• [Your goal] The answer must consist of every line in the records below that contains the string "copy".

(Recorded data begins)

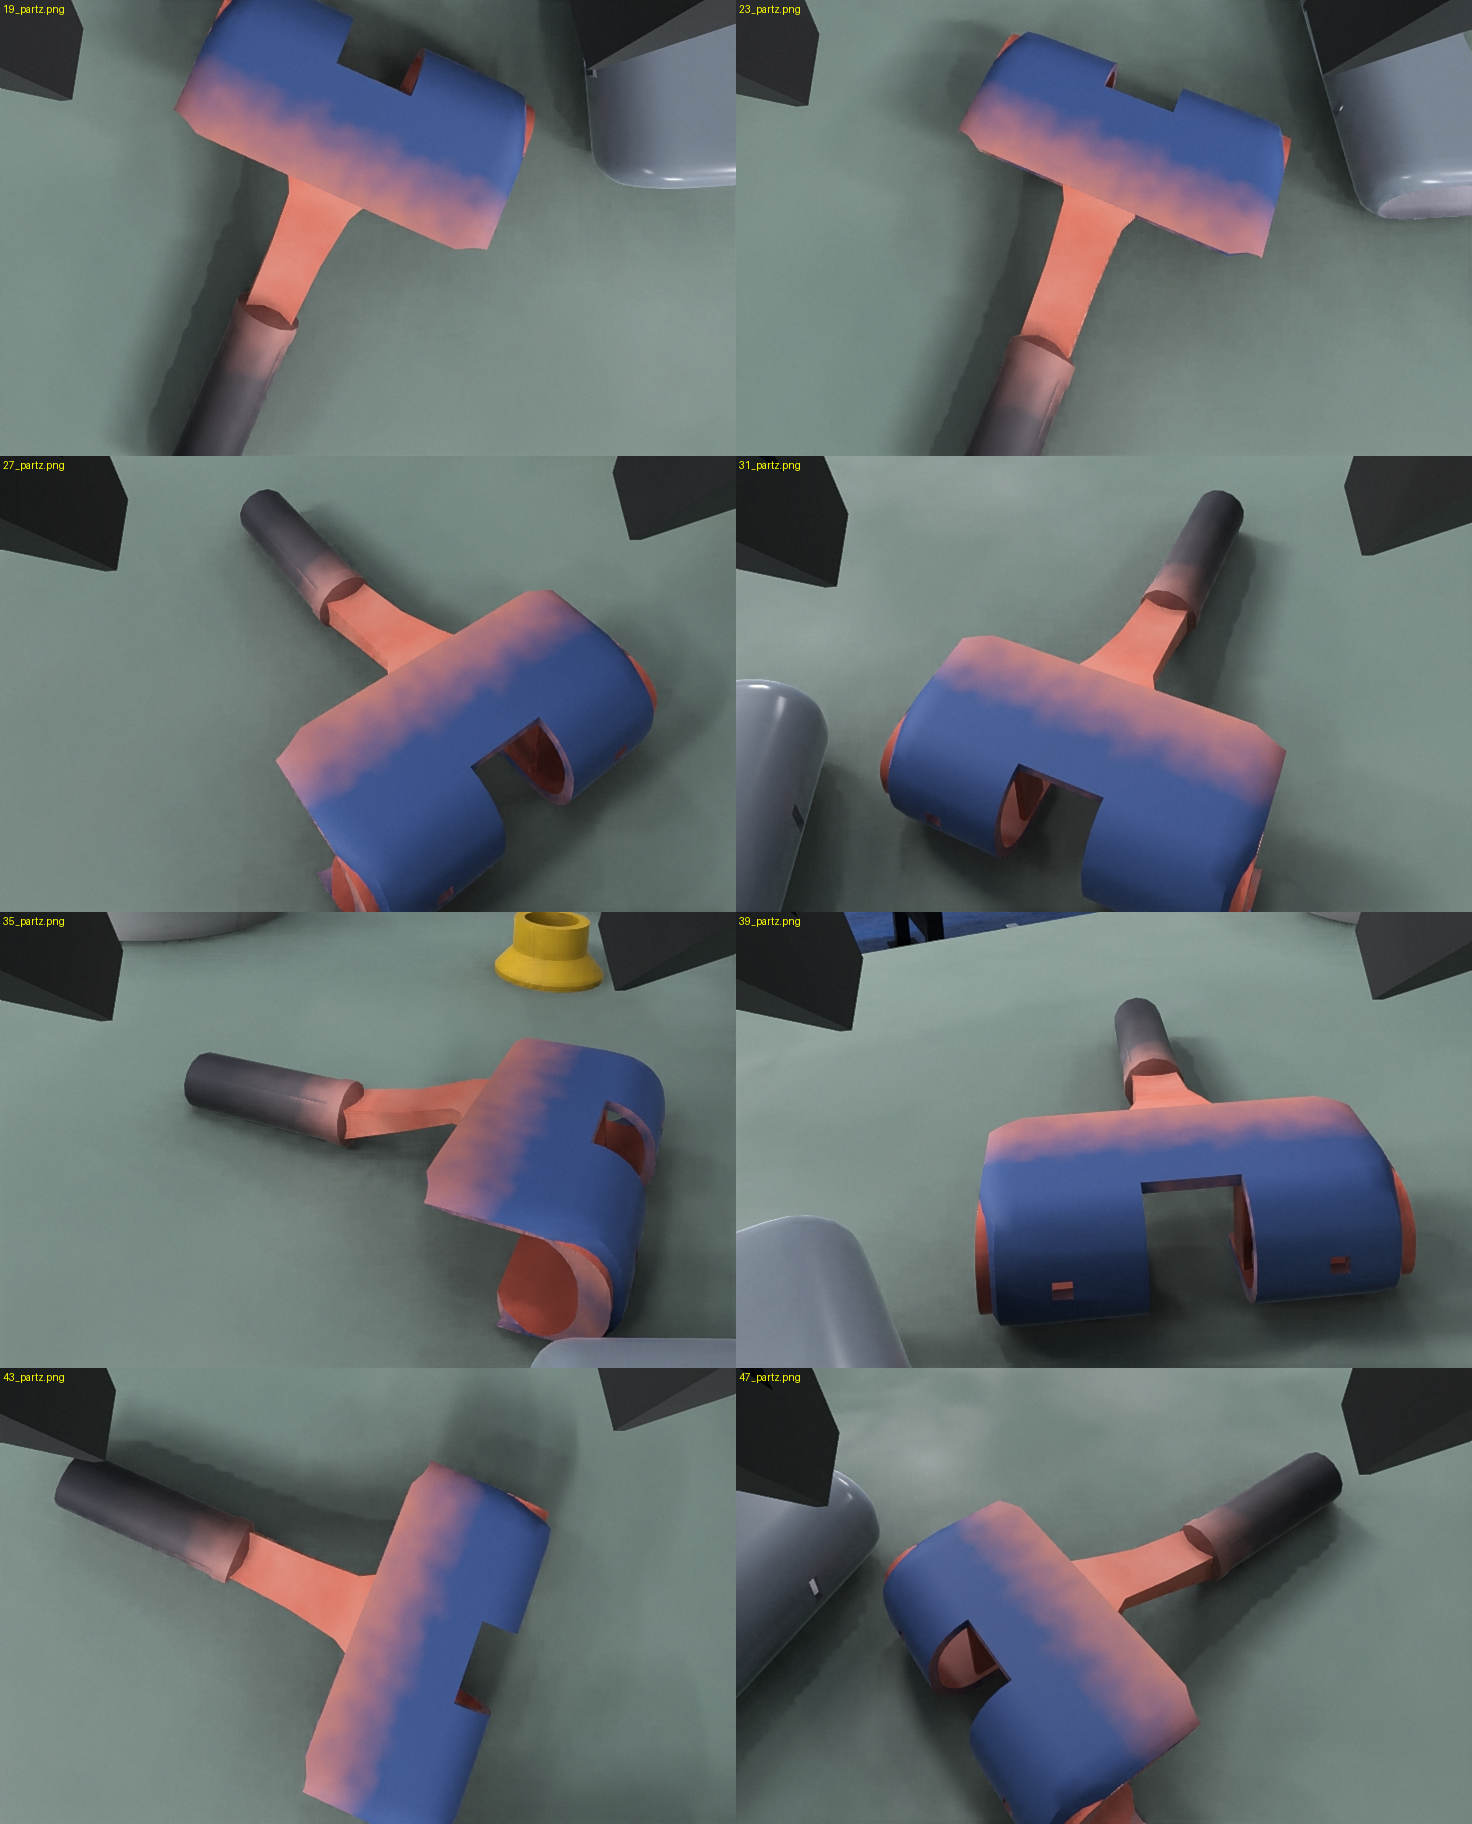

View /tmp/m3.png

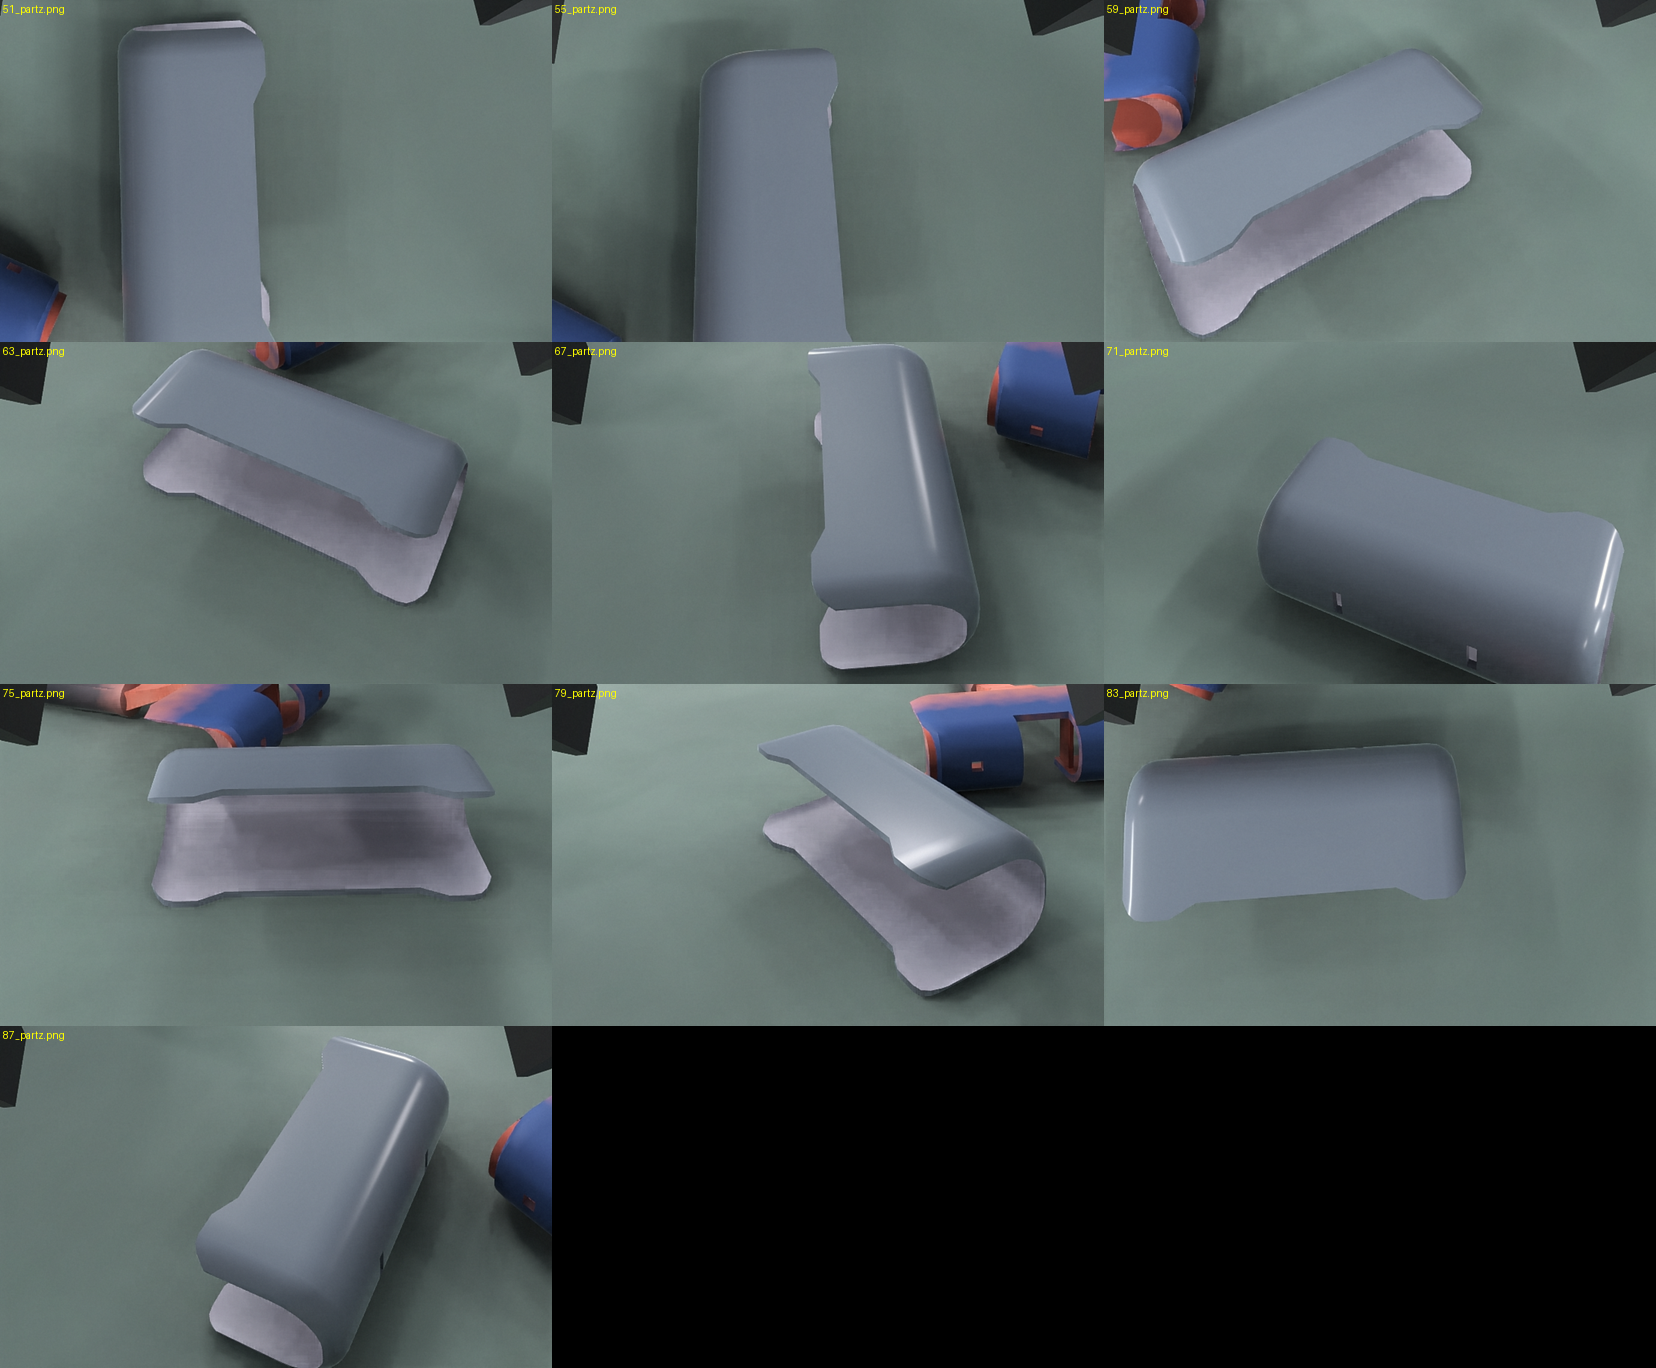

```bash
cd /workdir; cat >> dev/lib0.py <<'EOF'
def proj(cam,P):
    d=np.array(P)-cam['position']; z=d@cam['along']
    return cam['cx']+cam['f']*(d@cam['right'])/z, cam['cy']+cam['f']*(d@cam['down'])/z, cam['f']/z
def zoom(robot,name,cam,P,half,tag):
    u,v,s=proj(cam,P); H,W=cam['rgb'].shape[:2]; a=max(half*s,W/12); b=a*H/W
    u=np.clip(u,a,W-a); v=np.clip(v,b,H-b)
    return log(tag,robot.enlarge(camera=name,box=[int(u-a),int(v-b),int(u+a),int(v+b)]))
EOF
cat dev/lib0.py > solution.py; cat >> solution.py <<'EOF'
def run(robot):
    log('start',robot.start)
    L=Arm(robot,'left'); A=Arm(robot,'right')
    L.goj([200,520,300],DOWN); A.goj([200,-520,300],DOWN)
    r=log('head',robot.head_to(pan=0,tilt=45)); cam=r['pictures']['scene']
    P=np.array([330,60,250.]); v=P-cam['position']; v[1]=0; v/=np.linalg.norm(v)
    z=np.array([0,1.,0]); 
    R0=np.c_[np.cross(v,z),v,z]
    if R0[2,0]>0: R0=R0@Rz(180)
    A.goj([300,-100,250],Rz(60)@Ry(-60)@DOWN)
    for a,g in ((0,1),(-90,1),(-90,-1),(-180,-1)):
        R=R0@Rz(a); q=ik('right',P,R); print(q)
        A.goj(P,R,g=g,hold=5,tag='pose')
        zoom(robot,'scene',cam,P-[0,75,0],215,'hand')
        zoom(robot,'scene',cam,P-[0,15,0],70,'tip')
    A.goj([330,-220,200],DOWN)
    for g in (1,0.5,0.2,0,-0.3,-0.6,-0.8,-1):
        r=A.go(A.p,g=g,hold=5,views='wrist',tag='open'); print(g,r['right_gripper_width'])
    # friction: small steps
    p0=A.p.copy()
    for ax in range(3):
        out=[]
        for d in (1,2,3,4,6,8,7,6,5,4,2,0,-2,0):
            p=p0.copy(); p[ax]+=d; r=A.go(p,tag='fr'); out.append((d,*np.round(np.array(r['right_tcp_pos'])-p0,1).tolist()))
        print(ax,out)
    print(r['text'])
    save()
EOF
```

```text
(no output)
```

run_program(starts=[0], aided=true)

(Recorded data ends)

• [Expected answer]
    p0=A.p.copy()
            p=p0.copy(); p[ax]+=d; r=A.go(p,tag='fr'); out.append((d,*np.round(np.array(r['right_tcp_pos'])-p0,1).tolist()))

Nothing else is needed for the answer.